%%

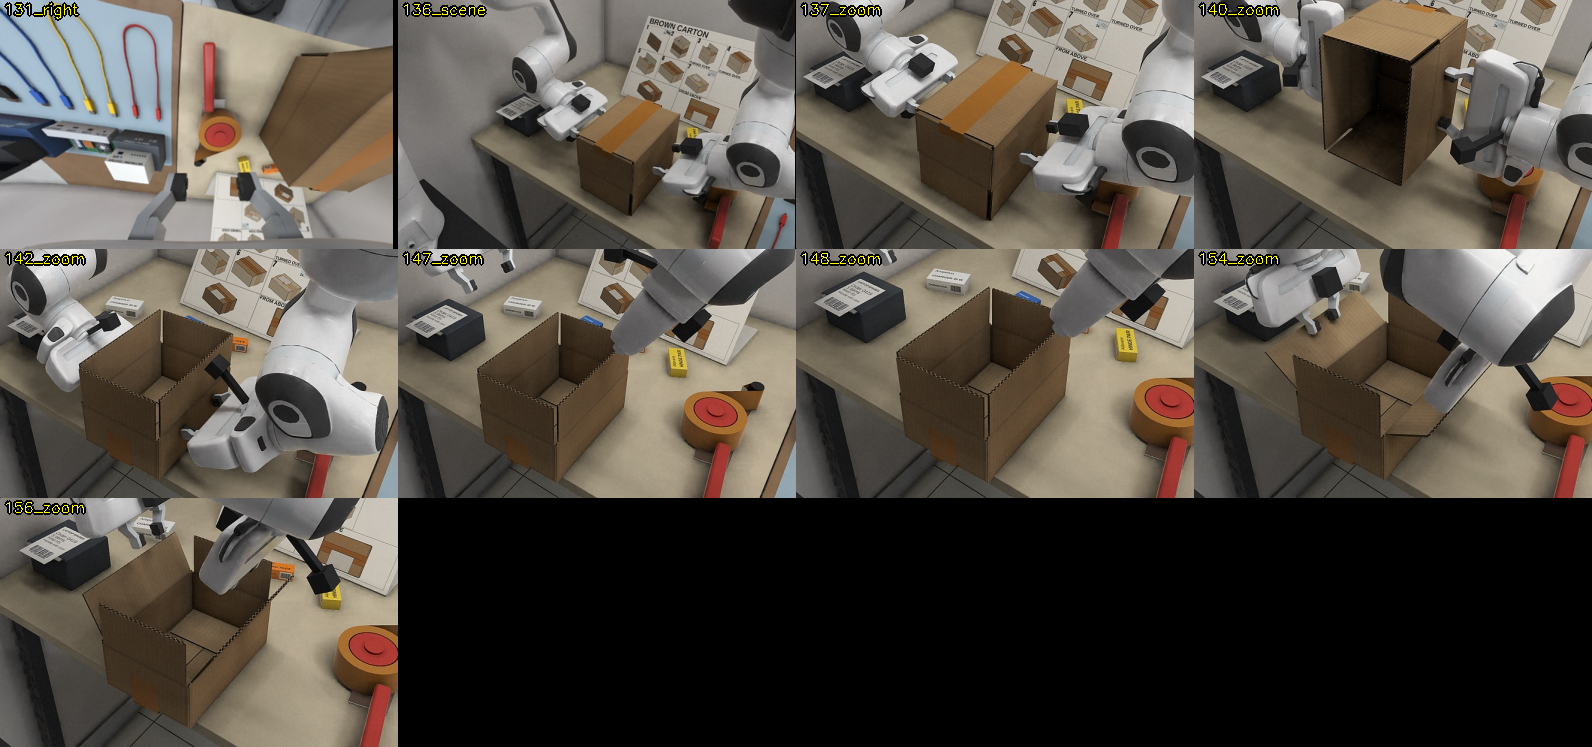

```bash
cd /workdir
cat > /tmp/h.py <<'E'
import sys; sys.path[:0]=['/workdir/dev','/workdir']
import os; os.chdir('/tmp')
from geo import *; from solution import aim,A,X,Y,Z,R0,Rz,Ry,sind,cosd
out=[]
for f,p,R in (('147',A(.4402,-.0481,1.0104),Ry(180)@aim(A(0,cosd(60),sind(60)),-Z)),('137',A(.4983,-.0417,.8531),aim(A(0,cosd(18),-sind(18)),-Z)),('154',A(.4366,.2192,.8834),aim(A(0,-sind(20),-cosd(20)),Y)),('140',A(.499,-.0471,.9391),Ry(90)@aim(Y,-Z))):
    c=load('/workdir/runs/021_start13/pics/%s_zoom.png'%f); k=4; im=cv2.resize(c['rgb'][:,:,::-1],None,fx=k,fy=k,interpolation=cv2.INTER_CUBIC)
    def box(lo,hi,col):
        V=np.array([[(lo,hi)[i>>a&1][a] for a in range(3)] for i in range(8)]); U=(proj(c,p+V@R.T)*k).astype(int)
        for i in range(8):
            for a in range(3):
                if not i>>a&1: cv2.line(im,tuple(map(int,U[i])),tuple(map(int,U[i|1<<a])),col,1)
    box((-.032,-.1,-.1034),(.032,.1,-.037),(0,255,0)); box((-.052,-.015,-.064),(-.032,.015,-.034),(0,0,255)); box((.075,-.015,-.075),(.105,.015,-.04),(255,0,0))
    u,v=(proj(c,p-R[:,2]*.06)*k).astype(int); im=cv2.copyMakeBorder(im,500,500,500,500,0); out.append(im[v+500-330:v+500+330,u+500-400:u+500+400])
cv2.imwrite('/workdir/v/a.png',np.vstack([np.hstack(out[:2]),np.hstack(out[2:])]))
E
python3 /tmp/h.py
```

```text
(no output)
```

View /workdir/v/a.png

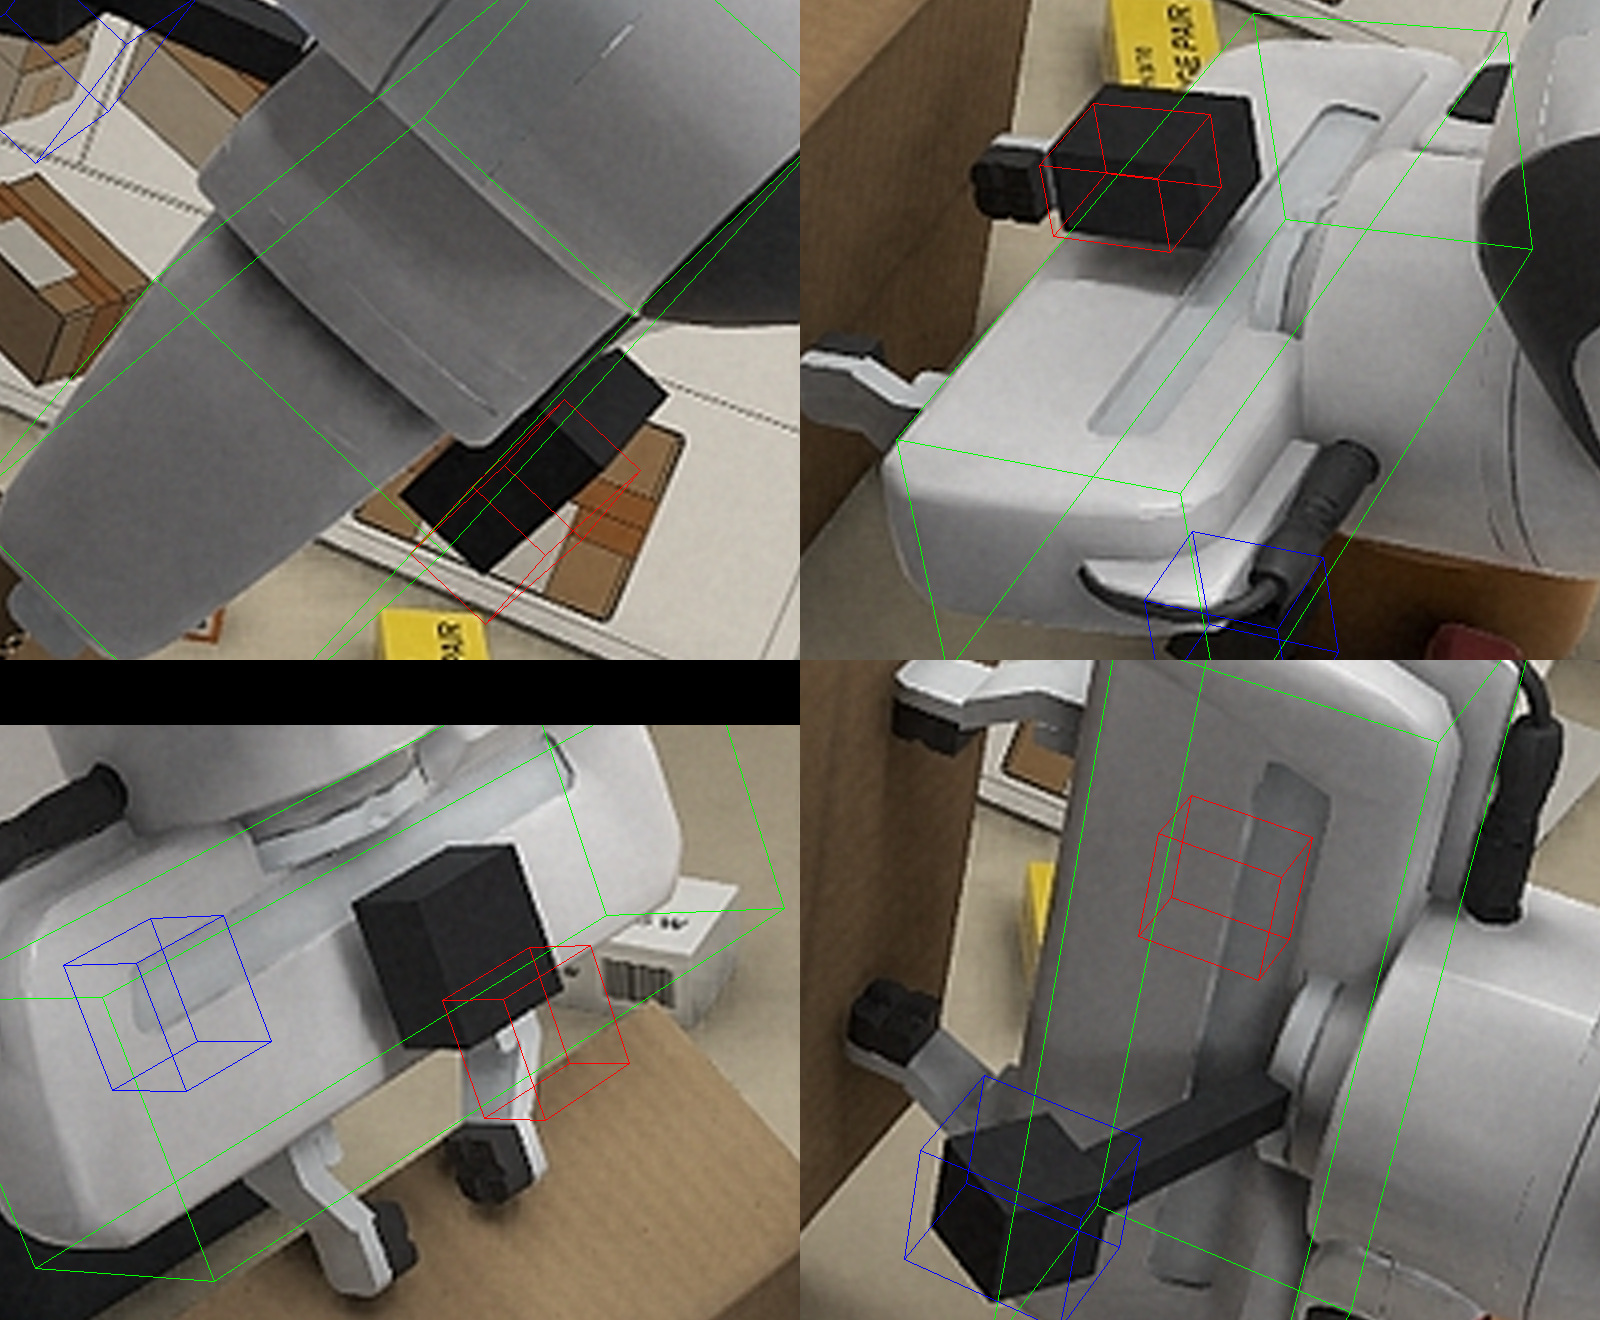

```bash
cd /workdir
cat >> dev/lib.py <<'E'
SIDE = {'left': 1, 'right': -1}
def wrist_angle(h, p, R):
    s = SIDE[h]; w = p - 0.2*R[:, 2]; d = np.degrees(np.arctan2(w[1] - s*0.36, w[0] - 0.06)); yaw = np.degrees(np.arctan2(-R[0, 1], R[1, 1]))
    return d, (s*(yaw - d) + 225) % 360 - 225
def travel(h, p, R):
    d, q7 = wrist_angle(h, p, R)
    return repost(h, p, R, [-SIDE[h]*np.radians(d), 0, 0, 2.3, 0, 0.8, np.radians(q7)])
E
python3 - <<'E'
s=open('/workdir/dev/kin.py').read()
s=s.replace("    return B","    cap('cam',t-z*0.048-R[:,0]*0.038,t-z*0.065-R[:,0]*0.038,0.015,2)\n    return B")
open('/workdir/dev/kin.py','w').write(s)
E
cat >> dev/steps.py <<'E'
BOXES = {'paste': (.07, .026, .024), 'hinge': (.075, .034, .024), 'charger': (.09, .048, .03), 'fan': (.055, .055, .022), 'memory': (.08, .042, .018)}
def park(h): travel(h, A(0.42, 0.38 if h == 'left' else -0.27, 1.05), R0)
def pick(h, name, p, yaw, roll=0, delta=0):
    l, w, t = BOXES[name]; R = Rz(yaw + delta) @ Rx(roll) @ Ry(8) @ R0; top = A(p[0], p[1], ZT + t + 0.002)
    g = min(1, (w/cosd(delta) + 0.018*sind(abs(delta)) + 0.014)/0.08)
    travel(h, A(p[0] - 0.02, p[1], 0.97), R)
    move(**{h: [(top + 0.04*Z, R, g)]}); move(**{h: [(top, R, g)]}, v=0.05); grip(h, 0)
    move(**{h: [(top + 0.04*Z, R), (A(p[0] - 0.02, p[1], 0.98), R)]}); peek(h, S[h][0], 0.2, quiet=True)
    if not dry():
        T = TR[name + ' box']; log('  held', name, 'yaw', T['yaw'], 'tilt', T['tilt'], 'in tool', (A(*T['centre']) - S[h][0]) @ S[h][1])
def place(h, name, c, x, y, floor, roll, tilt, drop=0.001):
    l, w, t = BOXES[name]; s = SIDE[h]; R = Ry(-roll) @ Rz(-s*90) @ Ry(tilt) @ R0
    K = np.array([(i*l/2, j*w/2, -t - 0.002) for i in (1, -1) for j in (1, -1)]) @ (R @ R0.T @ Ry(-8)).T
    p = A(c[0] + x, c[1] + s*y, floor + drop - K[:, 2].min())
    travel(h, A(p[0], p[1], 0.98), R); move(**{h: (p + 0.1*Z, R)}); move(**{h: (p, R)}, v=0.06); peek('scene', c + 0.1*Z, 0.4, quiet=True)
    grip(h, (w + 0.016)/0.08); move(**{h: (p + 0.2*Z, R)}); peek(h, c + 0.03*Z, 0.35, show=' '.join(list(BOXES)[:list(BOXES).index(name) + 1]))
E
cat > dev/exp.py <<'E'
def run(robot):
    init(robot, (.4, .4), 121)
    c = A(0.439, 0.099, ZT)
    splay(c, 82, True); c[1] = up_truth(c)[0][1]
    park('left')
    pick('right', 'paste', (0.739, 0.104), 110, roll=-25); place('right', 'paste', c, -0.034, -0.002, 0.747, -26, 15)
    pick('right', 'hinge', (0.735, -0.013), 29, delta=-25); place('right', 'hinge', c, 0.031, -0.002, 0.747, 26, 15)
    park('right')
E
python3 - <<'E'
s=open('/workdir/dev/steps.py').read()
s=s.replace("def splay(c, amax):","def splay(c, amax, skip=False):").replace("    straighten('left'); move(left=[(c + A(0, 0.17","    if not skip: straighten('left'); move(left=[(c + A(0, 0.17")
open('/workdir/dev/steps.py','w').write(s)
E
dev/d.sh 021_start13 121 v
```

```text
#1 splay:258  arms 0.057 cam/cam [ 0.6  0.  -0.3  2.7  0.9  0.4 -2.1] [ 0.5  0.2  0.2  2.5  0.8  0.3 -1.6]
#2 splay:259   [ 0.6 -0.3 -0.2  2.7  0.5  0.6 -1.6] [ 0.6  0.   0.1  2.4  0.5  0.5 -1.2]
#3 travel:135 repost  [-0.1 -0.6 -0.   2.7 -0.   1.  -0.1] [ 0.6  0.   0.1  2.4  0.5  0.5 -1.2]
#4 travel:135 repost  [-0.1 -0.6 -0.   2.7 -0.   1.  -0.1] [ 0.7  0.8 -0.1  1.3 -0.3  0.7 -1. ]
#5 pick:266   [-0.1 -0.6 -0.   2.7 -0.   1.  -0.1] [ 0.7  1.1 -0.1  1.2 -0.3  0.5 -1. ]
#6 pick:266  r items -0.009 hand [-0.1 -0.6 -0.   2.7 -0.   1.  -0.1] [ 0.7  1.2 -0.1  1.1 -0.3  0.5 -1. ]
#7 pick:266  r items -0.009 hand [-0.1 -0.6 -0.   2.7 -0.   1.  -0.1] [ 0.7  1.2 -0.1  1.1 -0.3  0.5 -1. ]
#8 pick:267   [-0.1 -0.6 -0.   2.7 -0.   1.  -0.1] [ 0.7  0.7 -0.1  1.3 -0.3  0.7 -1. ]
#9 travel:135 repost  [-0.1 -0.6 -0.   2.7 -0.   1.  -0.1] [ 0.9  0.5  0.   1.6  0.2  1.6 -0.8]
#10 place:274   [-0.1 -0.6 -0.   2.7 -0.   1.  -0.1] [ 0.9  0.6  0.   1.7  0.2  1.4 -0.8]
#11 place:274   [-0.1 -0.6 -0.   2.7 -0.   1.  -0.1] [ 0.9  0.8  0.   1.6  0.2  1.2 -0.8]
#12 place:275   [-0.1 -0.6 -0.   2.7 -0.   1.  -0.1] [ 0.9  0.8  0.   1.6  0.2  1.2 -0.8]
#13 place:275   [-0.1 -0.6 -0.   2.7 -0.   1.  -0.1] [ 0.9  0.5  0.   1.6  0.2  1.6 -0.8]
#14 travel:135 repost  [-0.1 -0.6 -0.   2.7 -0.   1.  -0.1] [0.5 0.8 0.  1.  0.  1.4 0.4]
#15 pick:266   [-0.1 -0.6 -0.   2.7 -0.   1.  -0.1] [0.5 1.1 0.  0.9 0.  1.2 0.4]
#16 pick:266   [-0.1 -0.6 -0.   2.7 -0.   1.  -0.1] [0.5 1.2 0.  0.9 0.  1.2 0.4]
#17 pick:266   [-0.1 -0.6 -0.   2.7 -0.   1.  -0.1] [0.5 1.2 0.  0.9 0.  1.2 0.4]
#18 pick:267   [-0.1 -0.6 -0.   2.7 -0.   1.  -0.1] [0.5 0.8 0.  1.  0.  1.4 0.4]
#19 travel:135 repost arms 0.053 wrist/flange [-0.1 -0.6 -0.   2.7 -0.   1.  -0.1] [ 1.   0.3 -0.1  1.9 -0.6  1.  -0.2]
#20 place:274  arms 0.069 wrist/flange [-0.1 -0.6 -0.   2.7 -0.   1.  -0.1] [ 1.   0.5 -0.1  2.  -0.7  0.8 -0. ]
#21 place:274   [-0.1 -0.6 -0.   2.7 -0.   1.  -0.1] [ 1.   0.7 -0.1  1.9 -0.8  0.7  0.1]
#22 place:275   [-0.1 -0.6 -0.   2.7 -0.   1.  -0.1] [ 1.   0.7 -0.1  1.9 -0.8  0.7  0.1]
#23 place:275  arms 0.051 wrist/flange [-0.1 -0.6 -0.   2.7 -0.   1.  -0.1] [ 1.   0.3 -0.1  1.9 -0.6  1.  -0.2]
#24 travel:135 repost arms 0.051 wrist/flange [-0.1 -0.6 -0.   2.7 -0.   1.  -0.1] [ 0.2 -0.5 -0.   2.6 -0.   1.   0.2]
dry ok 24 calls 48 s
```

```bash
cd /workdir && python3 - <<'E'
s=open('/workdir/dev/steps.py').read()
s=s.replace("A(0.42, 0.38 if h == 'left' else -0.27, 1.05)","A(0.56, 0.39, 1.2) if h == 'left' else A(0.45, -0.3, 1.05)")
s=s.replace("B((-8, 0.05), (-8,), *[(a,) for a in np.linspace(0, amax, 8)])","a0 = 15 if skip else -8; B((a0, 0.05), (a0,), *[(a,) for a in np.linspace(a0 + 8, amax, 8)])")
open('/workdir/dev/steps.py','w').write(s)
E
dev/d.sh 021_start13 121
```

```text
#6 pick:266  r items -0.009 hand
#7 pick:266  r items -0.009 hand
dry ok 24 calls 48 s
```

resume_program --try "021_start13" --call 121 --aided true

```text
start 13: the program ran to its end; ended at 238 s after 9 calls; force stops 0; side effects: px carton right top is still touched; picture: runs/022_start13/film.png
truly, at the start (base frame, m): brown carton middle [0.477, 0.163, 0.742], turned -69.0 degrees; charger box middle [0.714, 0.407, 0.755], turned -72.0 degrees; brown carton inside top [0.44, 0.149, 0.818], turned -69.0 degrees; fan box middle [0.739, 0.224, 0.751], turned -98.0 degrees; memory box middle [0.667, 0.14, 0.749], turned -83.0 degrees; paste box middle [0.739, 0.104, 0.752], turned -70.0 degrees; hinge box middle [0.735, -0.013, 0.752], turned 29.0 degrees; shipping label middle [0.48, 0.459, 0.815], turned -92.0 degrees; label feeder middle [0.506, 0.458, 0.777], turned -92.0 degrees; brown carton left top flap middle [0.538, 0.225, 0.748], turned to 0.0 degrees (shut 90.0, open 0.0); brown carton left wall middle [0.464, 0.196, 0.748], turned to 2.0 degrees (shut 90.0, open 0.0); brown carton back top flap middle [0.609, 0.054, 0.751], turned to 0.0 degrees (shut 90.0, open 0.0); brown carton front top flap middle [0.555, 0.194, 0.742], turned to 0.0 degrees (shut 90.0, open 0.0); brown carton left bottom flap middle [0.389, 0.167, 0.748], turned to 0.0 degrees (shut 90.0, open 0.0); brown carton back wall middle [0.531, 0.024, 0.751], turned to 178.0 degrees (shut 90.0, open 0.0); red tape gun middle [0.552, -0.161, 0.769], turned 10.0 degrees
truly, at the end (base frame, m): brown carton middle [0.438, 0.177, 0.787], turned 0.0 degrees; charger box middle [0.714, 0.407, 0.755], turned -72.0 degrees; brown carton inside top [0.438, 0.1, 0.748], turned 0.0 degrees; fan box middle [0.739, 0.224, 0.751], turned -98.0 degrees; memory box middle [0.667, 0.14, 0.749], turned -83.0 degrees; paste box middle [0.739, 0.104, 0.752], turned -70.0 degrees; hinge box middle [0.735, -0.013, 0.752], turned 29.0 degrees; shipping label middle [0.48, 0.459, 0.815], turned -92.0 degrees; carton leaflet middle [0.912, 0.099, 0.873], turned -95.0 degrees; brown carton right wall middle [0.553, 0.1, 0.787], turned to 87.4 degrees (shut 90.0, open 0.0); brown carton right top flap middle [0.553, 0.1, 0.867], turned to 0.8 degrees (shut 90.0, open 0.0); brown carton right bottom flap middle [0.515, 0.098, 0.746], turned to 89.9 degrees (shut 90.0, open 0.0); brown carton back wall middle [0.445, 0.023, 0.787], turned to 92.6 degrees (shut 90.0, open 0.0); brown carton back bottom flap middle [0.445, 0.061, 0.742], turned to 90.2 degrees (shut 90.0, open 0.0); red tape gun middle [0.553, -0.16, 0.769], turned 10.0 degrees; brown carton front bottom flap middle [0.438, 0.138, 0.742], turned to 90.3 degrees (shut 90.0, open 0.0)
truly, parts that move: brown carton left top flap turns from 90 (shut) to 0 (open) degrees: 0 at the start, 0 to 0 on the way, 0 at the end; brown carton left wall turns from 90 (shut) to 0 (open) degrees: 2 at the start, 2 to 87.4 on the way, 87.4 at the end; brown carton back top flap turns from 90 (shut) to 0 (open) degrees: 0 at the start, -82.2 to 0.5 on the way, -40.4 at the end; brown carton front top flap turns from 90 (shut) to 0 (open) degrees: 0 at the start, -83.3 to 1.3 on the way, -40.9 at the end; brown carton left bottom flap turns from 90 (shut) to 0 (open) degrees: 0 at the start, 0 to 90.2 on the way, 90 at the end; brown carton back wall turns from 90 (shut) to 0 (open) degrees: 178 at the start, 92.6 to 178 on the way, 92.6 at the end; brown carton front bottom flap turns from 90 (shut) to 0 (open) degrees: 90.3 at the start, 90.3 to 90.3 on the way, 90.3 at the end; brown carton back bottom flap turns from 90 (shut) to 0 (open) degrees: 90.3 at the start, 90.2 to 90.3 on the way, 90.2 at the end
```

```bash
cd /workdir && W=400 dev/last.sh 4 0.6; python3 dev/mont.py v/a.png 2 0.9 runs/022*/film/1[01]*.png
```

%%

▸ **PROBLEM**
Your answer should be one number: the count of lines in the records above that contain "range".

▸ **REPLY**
3